- Born: 1963 (age 62–63) Auckland
- Education: University of Auckland
- Known for: Research on the genetics of dyslexia, intelligence, personality, wellbeing
- Scientific career
- Fields: Psychology, behaviour genetics
- Workplaces: University of Edinburgh
- Thesis: Psychometric & psychophysiological measures for schizotypy, creativity & psychoticism (1993)
- Doctoral advisor: Gordon Mangan

= Timothy Bates =

Psychologist and behaviour geneticist (born 1963)

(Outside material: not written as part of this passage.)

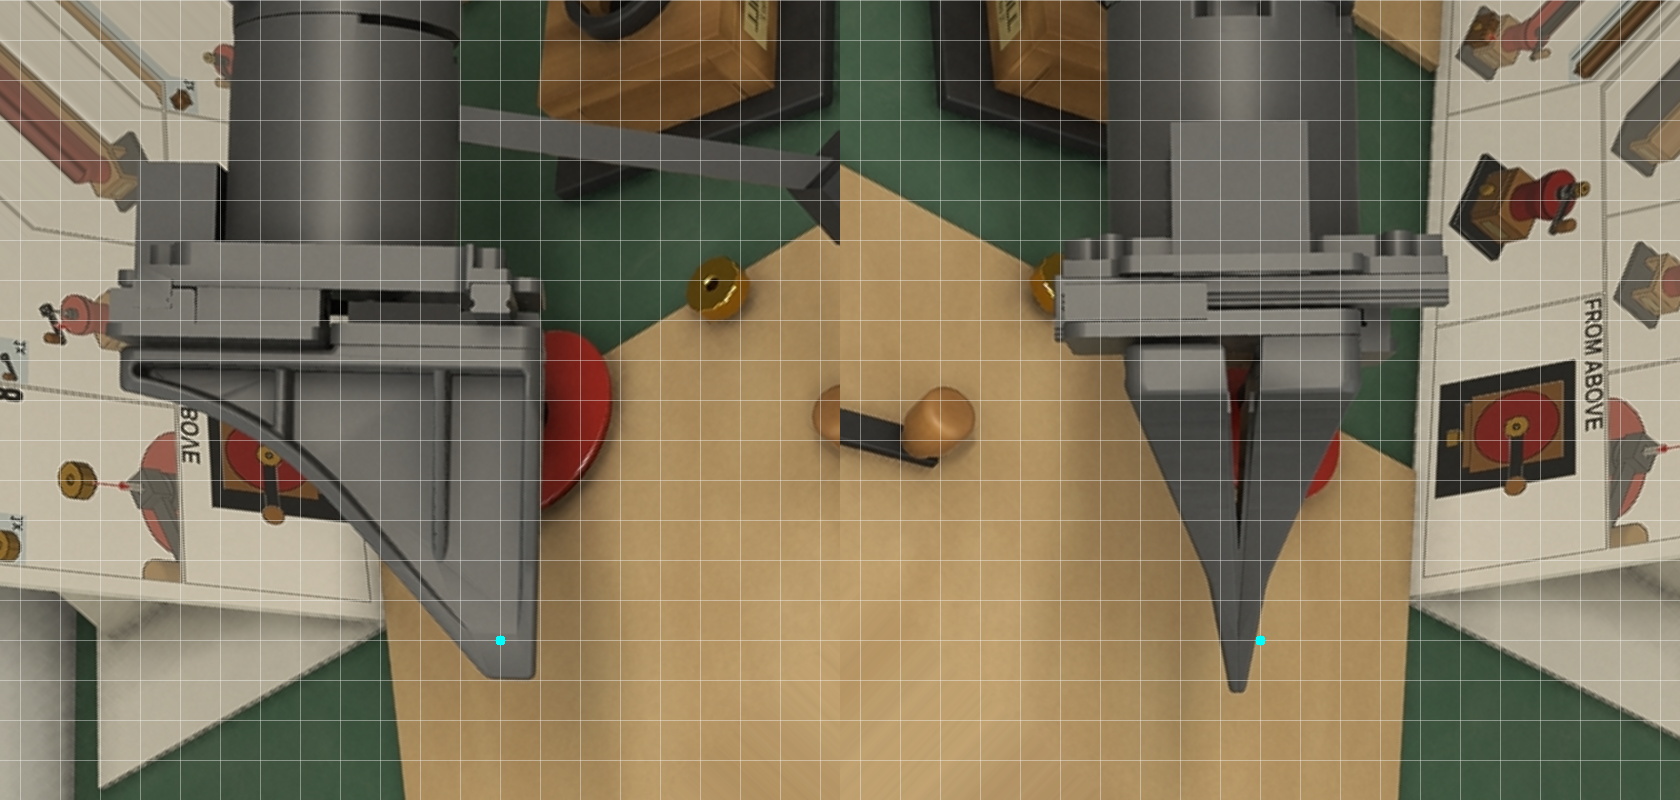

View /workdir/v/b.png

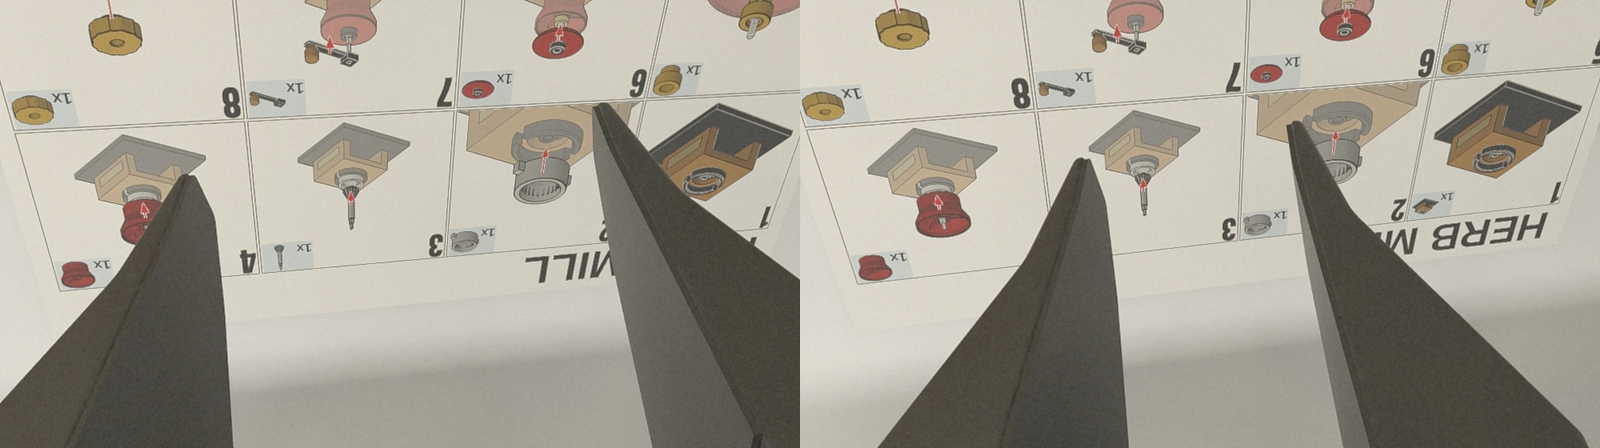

Timothy C. Bates (born 1963) is a professor of differential psychology at the University of Edinburgh. His research interests include the genetics of reading and spelling, intelligence, and personality.

== Biography ==

He is a member of the editorial board of the journal Intelligence. His PhD was completed in 1994 at the University of Auckland (New Zealand) and integrated the Eysenckian dimensional model of psychosis with the categorical model of schizotypy proposed by Paul E. Meehl, using measures of personality, creativity, evoked potentials, and smooth pursuit eye movement dysfunction. The title of his doctoral thesis was Psychometric & psychophysiological measures for schizotypy, creativity & psychoticism.

Subsequent academic publications include demonstrating the existence of two separate forms of dyslexia, underpinned by distinct genes, and, subsequently, demonstrating that the genes associated with dyslexia are also linked to normal variation in reading ability. This work lead to searches for specific genes involved in reading and language.

In positive psychology, he showed (along with Alexander Weiss and Michelle Luciano) that the genes for happiness are genes for personality, suggesting that a general factor of genetic well-being and specific genetic influences from the five factor model traits of Extraversion, Neuroticism/Stability, and Conscientiousness completely explain the heritable component of differences in happiness.

With Caroline Rae, Bates showed that creatine supports cognitive function – finding that creatine supplements in vegans substantially increased their cognitive ability and working memory by comparison with placebo. This supported a literal 'mental energy' model of intelligence, first postulated by Charles Spearman. In his work with the late Hans Eysenck and subsequently with Con Stough on the role of basic information processing speed in human intelligence, he used ERP complexity measures to argue for a modification to the Hendrickson and Hendrickson error or "string theory" (so named as pins and string were used to make the measurements of EEG output) model of ability, to include a controlling role of attention. In related work on reaction time, he introduced a novel modification to the Jensen box, again controlling the role of attention in this task, and suggesting that under these conditions, intelligence is, as Arthur Jensen proposed, related to the rate of information processing defined in Fitts Law and using Claude Shannon's information metrics.

At the University of Edinburgh he has investigated individual differences in intelligence, memory, and the genetic and environmental influences on social behaviours, such as coalition affiliation, politics, and altruism. Working with Ian Deary, Paul Irwing, and Geoff Derr, he reported evidence for substantial gender differences in intelligence in the form of much larger variance amongst males than amongst females, with more boys and men scoring in both the extreme high range, and in the extreme low range.